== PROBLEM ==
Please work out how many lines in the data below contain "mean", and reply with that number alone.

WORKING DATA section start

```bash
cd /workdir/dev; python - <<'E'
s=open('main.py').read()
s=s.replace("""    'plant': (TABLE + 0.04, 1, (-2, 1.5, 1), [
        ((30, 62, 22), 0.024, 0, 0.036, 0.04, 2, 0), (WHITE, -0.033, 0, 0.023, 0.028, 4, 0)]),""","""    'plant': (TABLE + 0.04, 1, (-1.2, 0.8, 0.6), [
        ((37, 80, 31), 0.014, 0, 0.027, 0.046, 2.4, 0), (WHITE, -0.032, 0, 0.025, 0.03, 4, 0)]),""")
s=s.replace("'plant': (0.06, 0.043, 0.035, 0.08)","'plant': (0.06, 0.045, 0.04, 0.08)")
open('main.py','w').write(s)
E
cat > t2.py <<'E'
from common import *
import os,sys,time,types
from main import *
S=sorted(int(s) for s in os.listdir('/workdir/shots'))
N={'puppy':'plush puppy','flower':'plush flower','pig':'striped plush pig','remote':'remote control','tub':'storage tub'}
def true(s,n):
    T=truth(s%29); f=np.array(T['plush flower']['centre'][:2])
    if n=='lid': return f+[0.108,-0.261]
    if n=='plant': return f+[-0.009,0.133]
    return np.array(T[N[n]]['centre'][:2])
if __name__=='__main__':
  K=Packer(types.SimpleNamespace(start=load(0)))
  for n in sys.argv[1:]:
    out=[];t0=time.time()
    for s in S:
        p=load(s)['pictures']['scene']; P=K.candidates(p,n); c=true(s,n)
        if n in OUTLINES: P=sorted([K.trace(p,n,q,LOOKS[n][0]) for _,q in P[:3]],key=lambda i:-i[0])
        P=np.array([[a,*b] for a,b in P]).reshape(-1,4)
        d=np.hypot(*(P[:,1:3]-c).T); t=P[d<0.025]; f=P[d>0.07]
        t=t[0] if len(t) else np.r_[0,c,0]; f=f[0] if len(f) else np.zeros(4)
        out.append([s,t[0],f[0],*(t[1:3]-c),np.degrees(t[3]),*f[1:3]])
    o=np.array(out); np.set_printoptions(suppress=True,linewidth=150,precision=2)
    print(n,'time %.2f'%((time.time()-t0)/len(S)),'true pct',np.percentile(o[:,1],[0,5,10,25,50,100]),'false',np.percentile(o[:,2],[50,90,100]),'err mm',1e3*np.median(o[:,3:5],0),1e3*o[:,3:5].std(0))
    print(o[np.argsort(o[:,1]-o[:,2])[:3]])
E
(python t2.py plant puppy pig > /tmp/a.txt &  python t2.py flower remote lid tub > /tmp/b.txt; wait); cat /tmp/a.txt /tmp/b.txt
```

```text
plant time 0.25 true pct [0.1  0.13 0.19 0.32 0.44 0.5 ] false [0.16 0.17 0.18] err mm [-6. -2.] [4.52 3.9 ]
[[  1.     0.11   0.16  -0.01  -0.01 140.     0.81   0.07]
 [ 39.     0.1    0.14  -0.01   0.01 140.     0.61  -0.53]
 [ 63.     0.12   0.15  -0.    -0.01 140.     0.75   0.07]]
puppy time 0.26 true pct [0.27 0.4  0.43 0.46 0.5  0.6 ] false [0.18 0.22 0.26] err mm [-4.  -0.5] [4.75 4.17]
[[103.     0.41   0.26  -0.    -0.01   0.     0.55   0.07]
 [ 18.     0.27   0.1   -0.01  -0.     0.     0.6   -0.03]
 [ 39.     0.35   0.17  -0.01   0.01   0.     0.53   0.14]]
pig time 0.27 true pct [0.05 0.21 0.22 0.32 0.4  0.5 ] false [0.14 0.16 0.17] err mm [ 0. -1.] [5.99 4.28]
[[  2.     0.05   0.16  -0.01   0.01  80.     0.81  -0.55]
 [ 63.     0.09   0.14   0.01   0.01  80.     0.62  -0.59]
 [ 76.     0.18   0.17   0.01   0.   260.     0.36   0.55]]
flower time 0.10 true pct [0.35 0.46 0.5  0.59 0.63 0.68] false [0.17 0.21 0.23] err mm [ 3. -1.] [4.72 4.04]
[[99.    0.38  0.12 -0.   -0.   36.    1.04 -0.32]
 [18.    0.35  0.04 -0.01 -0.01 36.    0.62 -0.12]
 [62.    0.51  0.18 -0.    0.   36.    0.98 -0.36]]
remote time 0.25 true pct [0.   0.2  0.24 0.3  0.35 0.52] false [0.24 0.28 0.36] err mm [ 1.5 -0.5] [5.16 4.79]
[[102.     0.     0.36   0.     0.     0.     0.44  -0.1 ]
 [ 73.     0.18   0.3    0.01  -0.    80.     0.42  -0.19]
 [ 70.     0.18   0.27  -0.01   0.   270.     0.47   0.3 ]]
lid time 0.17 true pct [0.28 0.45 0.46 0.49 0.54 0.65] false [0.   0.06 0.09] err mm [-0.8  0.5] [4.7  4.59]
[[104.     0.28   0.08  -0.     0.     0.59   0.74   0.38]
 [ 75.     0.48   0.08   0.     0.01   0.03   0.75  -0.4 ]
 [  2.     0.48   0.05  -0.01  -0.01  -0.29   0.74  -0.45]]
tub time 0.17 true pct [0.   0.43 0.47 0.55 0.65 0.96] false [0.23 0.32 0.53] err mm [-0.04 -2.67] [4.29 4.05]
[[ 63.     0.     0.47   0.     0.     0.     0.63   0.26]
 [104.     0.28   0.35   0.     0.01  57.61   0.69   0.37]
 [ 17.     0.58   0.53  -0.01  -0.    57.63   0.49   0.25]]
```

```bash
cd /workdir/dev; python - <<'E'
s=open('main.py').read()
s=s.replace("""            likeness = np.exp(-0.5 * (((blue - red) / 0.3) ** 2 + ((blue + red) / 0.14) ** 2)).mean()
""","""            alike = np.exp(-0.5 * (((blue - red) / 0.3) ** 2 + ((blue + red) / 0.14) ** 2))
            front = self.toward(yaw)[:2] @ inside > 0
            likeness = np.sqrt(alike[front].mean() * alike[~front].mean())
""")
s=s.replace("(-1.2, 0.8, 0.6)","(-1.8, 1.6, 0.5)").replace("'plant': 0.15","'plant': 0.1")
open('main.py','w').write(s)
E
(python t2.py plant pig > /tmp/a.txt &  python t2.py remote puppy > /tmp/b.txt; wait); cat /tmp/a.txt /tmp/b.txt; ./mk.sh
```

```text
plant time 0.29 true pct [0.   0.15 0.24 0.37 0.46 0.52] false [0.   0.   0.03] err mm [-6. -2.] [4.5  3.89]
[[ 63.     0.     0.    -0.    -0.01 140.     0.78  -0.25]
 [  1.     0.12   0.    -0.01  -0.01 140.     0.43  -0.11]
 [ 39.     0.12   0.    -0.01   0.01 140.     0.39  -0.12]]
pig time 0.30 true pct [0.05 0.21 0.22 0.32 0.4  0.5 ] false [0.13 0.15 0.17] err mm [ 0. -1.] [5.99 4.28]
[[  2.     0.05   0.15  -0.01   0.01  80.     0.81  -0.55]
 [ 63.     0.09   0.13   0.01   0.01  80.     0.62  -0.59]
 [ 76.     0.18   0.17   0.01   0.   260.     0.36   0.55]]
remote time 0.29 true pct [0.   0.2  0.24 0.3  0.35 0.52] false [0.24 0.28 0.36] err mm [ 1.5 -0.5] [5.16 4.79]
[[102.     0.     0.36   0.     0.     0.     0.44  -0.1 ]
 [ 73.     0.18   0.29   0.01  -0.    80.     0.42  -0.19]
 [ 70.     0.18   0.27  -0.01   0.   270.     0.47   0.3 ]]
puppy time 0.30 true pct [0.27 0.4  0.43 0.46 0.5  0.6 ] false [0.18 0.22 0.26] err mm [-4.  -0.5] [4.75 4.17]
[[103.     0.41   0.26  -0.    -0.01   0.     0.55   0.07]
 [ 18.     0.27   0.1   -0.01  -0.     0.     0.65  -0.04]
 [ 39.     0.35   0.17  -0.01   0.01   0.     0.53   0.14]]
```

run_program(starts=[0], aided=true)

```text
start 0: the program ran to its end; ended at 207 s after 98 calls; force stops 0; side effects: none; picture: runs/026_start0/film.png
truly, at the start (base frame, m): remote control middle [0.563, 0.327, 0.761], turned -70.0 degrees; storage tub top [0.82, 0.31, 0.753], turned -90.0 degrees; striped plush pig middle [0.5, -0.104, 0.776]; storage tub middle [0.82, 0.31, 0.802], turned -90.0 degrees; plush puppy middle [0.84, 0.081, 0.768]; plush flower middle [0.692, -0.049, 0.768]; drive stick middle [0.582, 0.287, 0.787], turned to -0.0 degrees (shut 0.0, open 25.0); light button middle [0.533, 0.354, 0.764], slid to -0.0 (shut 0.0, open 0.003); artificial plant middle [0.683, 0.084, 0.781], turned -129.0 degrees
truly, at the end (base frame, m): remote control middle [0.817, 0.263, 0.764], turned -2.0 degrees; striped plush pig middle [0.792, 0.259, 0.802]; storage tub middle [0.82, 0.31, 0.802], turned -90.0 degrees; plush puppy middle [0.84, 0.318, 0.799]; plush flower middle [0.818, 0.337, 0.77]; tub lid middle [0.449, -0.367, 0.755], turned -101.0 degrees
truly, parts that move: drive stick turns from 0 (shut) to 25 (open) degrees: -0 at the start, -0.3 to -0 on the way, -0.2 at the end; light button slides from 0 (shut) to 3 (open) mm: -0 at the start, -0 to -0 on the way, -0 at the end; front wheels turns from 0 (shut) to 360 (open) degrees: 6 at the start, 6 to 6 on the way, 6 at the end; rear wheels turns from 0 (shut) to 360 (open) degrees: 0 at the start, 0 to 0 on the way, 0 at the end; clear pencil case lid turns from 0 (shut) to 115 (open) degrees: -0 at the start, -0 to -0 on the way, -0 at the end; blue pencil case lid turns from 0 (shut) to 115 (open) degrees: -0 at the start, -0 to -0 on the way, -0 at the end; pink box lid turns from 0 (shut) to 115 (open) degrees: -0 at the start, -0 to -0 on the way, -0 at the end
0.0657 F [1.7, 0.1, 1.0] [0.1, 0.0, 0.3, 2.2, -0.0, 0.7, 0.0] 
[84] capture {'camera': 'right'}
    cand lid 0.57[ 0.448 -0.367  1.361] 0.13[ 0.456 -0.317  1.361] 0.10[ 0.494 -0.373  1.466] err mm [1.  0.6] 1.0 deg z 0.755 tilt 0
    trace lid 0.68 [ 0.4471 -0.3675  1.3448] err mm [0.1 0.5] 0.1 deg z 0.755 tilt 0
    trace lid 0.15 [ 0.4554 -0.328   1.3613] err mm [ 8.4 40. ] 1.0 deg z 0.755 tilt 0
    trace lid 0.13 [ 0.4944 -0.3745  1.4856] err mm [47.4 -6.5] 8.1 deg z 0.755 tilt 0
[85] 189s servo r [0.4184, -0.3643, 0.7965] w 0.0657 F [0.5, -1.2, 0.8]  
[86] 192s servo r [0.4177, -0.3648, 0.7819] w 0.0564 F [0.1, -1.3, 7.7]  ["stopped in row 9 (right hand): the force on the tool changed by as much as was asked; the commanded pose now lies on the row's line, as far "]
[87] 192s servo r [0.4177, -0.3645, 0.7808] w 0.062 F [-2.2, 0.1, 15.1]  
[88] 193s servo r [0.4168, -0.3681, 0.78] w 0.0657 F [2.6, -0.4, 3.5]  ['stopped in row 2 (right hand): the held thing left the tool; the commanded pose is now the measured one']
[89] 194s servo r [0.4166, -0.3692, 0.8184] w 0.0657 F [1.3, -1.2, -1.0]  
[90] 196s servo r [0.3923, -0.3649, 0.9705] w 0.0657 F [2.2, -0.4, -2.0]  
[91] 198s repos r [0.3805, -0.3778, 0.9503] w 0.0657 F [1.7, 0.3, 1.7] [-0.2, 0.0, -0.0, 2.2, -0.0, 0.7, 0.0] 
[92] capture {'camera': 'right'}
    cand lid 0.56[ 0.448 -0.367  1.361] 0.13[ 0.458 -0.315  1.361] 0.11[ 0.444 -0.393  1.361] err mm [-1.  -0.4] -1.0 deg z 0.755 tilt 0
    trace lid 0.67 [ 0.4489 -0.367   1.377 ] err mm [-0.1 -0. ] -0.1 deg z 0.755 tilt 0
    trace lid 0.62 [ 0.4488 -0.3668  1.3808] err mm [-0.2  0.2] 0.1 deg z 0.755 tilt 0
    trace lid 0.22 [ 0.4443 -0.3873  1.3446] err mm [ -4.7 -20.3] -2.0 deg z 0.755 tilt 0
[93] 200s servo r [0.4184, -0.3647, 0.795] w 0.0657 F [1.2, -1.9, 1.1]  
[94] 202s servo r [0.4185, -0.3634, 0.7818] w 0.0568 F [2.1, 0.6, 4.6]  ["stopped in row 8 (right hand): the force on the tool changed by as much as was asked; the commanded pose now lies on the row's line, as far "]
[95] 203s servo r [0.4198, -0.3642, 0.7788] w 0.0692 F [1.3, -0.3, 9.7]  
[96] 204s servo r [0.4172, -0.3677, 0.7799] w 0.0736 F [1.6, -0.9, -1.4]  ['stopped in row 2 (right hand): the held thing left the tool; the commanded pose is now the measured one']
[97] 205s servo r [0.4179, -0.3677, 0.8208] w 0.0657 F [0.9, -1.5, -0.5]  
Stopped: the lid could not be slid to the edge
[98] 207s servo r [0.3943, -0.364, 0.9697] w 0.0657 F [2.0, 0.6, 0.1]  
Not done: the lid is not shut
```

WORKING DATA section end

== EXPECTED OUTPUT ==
2